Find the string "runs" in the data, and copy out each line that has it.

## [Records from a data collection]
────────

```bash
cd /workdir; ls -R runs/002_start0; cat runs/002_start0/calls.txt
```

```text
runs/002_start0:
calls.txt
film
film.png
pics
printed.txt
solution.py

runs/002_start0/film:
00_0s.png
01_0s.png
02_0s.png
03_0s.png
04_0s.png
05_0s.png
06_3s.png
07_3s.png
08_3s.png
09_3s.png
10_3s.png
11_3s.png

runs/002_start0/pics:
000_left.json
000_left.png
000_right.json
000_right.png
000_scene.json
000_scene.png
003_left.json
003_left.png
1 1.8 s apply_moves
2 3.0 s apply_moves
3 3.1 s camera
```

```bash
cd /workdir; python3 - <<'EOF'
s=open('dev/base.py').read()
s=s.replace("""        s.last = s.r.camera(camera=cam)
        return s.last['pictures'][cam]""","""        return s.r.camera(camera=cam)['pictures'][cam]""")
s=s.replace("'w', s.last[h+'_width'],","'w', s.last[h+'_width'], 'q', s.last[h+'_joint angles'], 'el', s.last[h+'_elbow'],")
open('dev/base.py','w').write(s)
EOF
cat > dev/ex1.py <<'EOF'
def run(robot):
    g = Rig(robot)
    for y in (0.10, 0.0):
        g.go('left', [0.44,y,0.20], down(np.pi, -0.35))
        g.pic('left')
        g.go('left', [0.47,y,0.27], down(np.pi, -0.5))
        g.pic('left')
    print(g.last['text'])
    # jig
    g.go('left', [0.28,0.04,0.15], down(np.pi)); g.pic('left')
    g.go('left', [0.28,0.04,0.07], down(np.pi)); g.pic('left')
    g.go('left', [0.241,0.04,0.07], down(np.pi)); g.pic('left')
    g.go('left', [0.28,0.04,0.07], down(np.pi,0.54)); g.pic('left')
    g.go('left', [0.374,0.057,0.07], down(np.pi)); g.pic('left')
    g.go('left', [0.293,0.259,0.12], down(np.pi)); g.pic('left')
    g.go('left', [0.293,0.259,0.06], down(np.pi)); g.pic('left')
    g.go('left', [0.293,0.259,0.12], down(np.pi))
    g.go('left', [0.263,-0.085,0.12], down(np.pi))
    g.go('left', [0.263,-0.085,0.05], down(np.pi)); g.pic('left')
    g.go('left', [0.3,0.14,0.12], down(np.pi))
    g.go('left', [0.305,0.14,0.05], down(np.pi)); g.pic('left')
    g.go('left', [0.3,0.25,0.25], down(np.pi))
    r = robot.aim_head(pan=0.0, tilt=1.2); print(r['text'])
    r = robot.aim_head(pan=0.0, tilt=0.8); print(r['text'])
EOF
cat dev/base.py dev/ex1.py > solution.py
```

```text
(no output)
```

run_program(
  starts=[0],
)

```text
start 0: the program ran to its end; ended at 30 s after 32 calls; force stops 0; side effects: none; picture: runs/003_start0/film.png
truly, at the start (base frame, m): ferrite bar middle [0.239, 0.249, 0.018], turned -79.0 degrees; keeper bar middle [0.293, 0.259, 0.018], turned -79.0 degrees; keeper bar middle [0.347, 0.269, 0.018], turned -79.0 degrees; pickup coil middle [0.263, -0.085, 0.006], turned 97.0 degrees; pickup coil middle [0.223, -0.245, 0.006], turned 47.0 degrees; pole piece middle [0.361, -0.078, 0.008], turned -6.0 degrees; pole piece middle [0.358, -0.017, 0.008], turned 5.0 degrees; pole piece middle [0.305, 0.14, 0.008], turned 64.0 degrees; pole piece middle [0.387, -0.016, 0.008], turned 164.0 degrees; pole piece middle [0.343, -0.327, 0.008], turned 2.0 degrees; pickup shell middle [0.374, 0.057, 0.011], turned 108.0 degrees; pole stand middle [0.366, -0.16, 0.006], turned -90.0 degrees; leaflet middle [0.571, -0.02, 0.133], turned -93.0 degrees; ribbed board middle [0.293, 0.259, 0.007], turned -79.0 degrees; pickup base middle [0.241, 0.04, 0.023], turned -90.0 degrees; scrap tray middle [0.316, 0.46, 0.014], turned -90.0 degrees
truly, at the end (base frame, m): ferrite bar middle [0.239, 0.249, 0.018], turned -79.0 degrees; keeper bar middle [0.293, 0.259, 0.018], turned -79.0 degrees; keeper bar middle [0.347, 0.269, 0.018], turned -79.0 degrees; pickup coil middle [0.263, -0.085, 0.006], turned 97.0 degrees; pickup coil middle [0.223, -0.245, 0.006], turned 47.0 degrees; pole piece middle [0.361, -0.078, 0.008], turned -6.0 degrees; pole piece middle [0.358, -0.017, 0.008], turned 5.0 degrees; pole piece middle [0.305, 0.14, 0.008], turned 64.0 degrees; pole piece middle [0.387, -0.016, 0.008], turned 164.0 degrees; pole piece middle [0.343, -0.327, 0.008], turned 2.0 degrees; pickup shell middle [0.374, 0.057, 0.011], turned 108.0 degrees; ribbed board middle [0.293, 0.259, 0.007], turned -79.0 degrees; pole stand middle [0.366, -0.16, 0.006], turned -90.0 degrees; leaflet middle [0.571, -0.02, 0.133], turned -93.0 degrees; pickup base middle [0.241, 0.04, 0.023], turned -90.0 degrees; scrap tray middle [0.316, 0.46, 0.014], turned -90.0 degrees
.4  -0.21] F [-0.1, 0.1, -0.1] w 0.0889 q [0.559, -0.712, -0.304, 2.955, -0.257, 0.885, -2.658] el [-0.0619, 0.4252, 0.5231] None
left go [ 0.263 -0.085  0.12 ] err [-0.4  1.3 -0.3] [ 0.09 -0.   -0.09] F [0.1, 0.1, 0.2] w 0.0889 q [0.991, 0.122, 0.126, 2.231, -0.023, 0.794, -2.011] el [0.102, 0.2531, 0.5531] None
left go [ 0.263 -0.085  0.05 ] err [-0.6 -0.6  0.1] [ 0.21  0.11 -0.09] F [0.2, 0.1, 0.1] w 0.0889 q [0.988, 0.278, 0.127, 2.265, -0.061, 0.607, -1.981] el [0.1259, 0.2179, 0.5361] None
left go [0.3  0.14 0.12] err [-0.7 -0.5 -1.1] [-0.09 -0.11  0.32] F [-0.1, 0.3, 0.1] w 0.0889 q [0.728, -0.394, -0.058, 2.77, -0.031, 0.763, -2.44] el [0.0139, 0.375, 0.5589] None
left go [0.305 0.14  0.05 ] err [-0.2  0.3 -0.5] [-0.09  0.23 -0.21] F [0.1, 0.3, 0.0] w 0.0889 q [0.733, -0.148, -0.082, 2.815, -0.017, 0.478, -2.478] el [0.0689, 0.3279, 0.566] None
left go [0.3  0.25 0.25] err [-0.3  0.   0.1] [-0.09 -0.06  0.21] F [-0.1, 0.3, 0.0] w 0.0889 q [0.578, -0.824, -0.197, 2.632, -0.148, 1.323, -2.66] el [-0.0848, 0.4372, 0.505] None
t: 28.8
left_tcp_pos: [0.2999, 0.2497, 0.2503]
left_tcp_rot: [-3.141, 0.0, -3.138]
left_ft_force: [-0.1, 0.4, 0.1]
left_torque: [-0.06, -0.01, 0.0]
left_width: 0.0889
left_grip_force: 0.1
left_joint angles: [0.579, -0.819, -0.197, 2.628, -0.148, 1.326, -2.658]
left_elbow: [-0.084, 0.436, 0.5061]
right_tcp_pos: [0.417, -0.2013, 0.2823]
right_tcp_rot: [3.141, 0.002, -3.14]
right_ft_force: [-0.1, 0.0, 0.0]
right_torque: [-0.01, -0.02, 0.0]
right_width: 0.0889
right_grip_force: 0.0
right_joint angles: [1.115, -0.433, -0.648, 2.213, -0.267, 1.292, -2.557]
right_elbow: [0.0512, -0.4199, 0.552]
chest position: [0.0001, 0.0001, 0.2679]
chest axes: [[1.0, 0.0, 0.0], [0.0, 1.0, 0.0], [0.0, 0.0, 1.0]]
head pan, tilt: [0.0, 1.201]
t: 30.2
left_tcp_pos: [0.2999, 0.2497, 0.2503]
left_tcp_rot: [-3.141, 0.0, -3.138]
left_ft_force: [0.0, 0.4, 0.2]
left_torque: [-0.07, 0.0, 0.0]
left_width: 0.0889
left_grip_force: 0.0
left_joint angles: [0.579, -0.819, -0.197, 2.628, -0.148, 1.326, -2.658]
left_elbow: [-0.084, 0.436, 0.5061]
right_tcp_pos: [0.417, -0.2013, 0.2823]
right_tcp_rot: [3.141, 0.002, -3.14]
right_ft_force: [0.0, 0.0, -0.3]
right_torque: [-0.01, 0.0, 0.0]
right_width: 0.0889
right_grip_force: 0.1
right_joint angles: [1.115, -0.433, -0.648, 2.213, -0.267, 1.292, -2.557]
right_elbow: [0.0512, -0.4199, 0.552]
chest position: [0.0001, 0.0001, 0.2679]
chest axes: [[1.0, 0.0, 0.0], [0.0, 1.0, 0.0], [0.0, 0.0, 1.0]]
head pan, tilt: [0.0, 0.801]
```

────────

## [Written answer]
cd /workdir; ls -R runs/002_start0; cat runs/002_start0/calls.txt
runs/002_start0:
runs/002_start0/film:
runs/002_start0/pics:
start 0: the program ran to its end; ended at 30 s after 32 calls; force stops 0; side effects: none; picture: runs/003_start0/film.png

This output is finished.